Rachel Marsden semble, nous semble-t-il, moquer cette levée de boucliers vers le ciel, traçant une audacieuse comparaison entre la “panique” en Belgique des années 1989-1990 concernant des une offensive restée mystérieuse d’OVNIs inconnus au bataillon, et l’actuelle frousse dronesque et évidemment russe. Nous, parce que nous avions le sens de la naïveté, nous nous demandons avec inquiétude, vraiment avec inquiétude, qui pourrait être l’infâme coupable. Figurez-vous que, grâce au ‘Monde’, nous aurions une piste, qui vient des incontables experts ‘top secret” de ceux qu’on désigne sur la pointe des pieds comme des « responsables du renseignement” anonymes »
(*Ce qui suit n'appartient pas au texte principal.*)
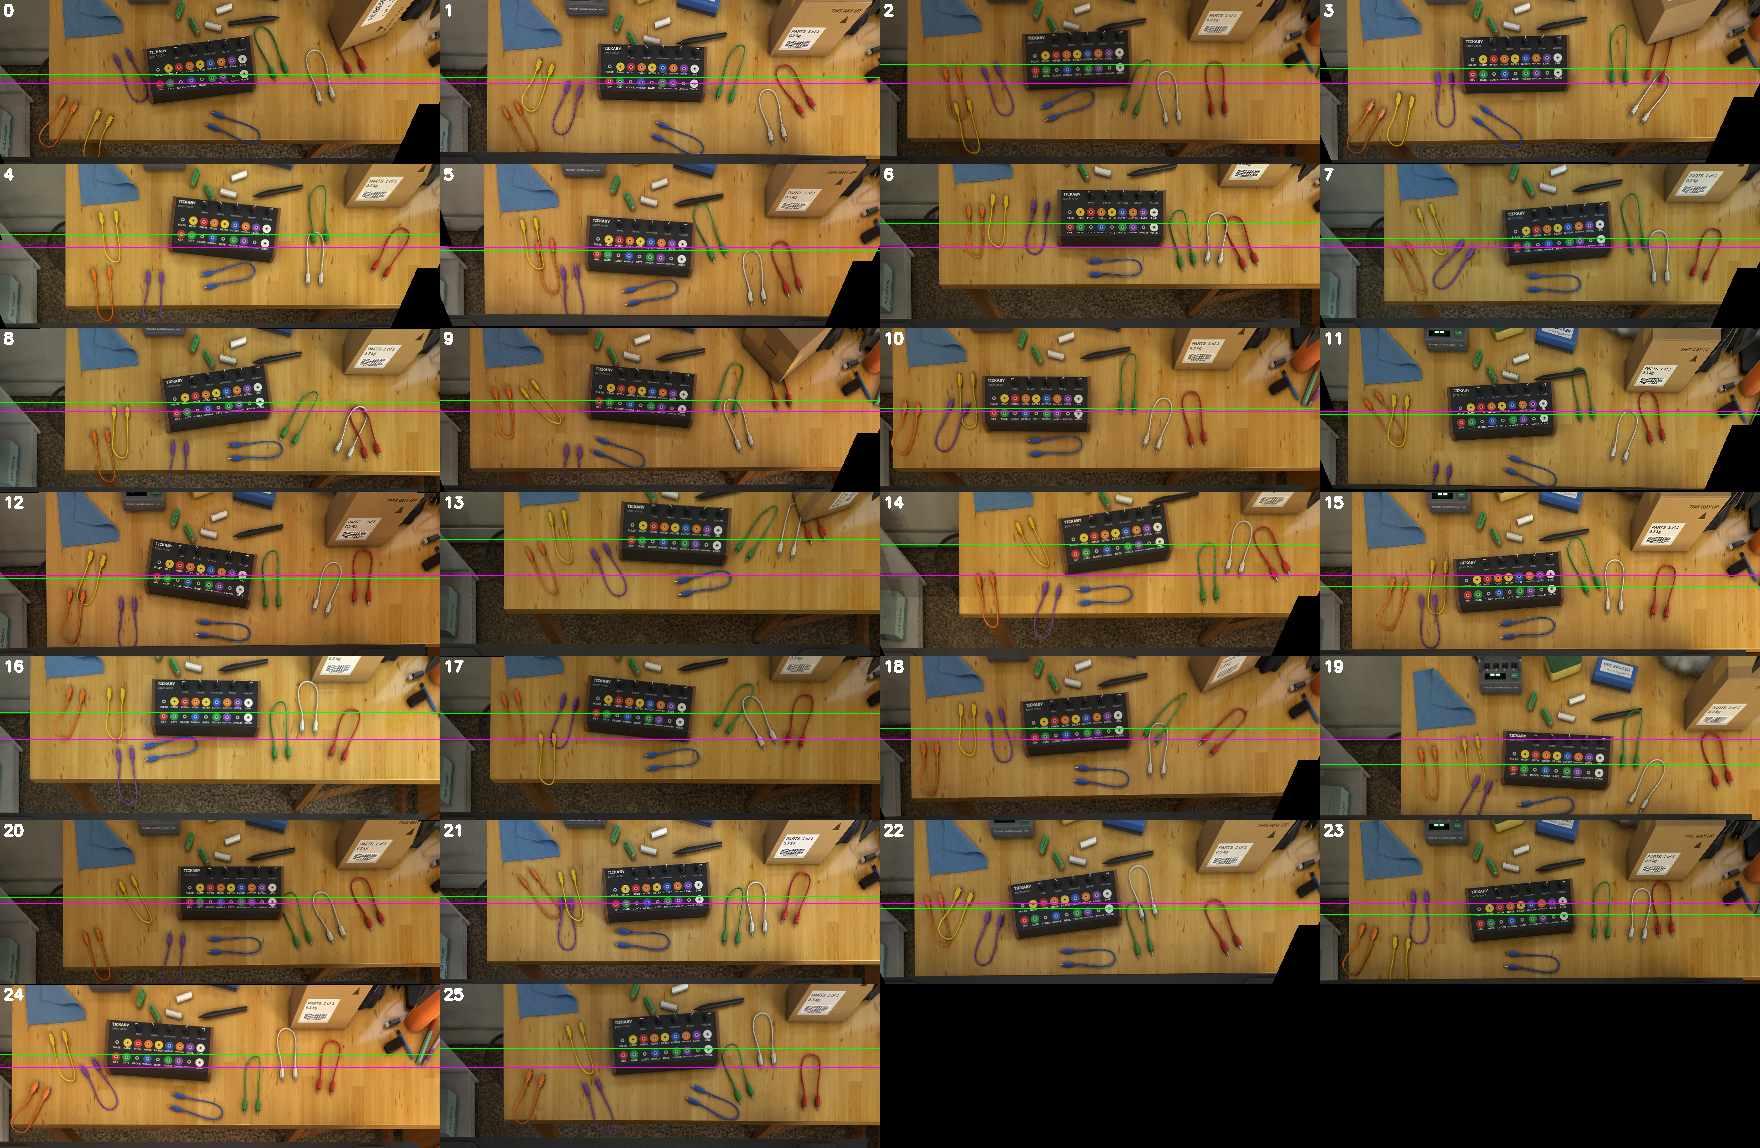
« “Les pistes convergent vers Moscou”, ont déclaré des “responsables du renseignement” anonymes au ‘Monde’, ce que Moscou dément catégoriquement. »

Les Russes, ça alors... Or, comme Marsden signalent que dans certains cas, nos pandores avisés scrutent les drones pour voir si ce ne sont pas des faux-drones avec des Russes étonnamment petits camouflés en pilotes assassins, je constate qu’aux “petits hommes verts” des années 1989-1990, on pourrait désormais opposer les “petits hommes russes” des drones-faussaires.

Note de PhGBis : « D’ailleurs, pour qui a la mémoire aiguisée, il viendra à l’esprit que l’étonnante conquête furtive de la Crimée par les Russes en avril 2014 s’était effectuée par l’intermédiaire d’escouades presqu’invisibles et inaudibles de “petits hommes verts” (russes) redoutablement efficaces. Comme vous le voyez, cette offensive dronesque vient de loin, prouvant que l’épouvantable Russie a des plans d’invasion allant jusqu’au Cap de Bonne Espérance et au Cap Horn. A bon entendeur... »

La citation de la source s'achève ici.